Commonwealth v. Dent

DISSENTING OPINION BY

COLVILLE, J.:

¶ 11 would affirm the trial court’s order, albeit on different grounds than those presented by that court. I, therefore, dissent.

¶ 2 The Commonwealth has accused Appellants of hosting Texas Hold’em Poker tournaments. Ultimately, for Appellants to be found guilty in this case, the Commonwealth would have to prove beyond a reasonable doubt that Appellants engaged in “unlawful gambling” by hosting these tournaments. The relevant criminal statute does not define “gambling.” Moreover, as the Majority observes, “[n]either a statute nor case law specifically address the legality of Texas Hold’em Poker.” Majority Opinion at 192.

¶ 3 However, the Statutory Construction Act informs us,

Words and phrases shall be construed according to rules of grammar and according to their common and approved usage; but technical words and phrases and such others as have acquired a peculiar and appropriate meaning or are defined in this part, shall be construed according to such peculiar and appropriate meaning or definition.

1 Pa.C.S.A. § 1903(a). “Gambling” is a technical word that has acquired a peculiar and appropriate meaning. More specifically, an activity constitutes gambling if it has three elements: consideration, chance, and reward. Commonwealth v. Two Elec ironic Poker Game Machines, 502 Pa. 186, 465 A.2d 973, 977 (1983).

¶ 4 It is undisputed that the games played at Appellants’ Texas Hold’em Poker tournaments contained the elements of consideration and reward. Appellants, however, filed a pre-trial petition for writ of habeas corpus, arguing that the Commonwealth could not produce sufficient evidence to establish a prima facie case against Appellants insomuch as the Commonwealth could not “show that the element of chance dominates and the outcome of the game[s were] determined predominately by chance rather than skill.” Omnibus Pretrial Motion, 10/24/08, at ¶ 11.

¶ 5 “The Commonwealth establishes a prima facie case when it produces evidence that, if accepted as true, would warrant the trial judge to allow the case to go to a jury.” Commonwealth v. Marti, 779 A.2d 1177, 1180 (Pa.Super.2001) (quoting Commonwealth v. Martin, 727 A.2d 1136, 1142 (Pa.Super.1999)). As to the element of chance, the Majority opines “that for a game to constitute gambling, it must be a game where chance predominates rather than skill.” Majority Opinion at 5.
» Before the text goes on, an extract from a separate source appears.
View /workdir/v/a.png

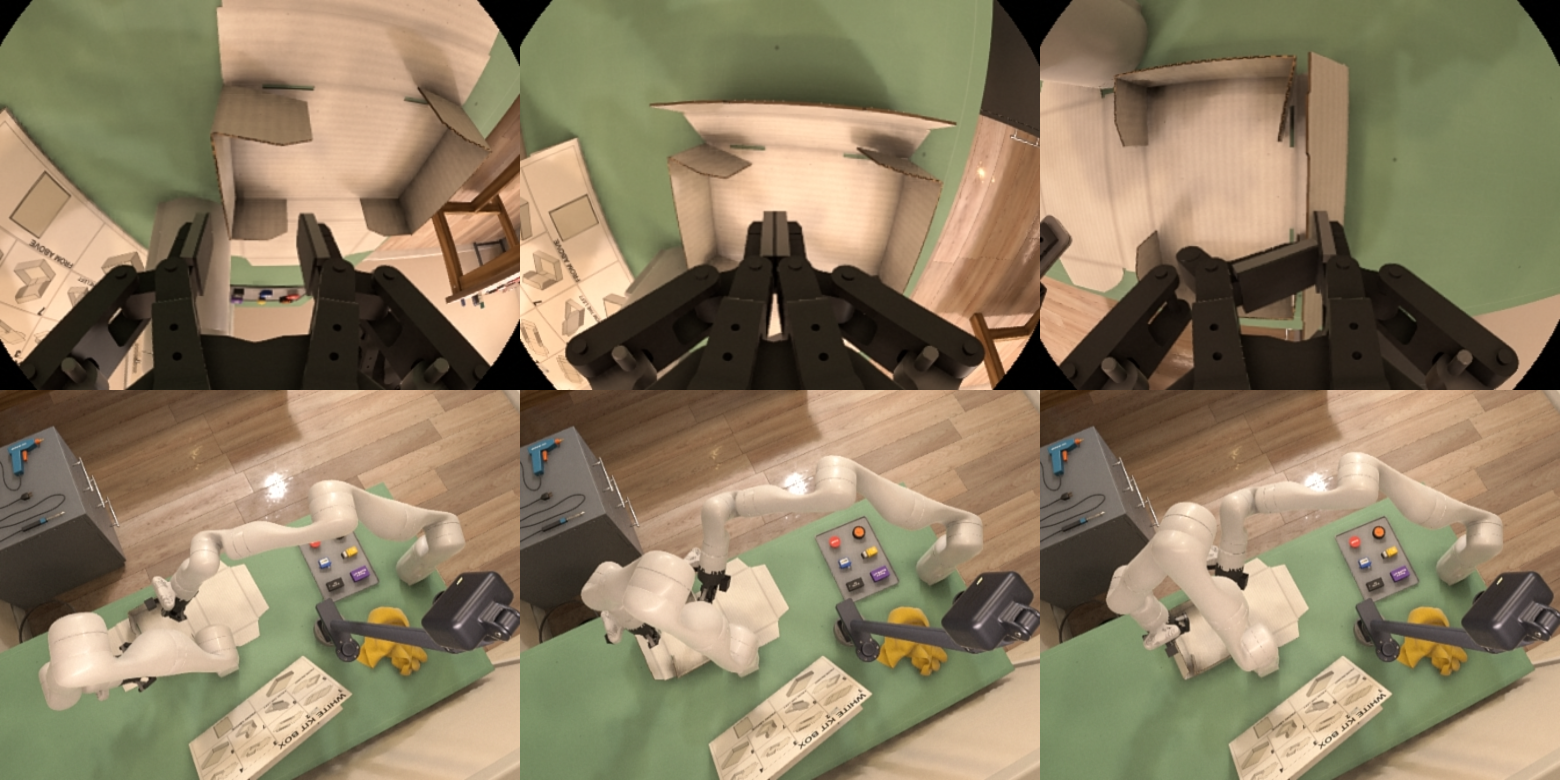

¶ 6 At the hearing on Appellants’ writ of habeas corpus, the only evidence offered by the Commonwealth was the testimony of Pennsylvania State Police Trooper David Darrow. Trooper Darrow primarily described the game played at Appellants’ tournaments. The Trooper did make passing reference to his views on the roles chance and skill played in these games.1 However, the Commonwealth failed to present any evidence which, if accepted as true, would prove that the games played at Appellants’ Texas Hold’em Poker tournaments were games where chance predominated rather than skill. In other words, *199the Commonwealth failed to meet its burden of proof at the hearing.2

¶ 7 Rather than focusing on the evidence presented by the Commonwealth at the hearing and determining whether that evidence, if accepted as true, would be enough to warrant submitting the case to a jury, the trial court looked to, inter alia, treatises and studies in concluding that Texas Hold’em Poker is predominately a game of skill. Although the Majority reaches a different result than that of the trial court, the Majority repeats the mistake of the trial court by failing to examine whether the Commonwealth met its burden of proof at the hearing. Instead, the Majority looks to the decisions of our sister states in concluding that the games played at Appellants’ alleged tournaments constituted gambling.

¶ 8 In my view, the Commonwealth simply failed to meet its burden of establishing a prima facie case in that it failed to produce evidence, if accepted as true, that would warrant the trial judge to allow a jury to decide Appellants’ “unlawful gambling” cases. Consequently, I would affirm the trial court’s order, albeit on different grounds than those put forward by that court.

. It is worth noting that, in Two Electronic Poker Game Machines, supra, in order to prove that the machines at issue in that case were illegal gambling devices, the Commonwealth offered an expert witness who "testified that no skill was involved in playing the game." Two Electronic Poker Game Machines, 465 A.2d at 978. In my view, had the Commonwealth offered similar evidence during Appellants’ hearing, it would have met its burden of proof.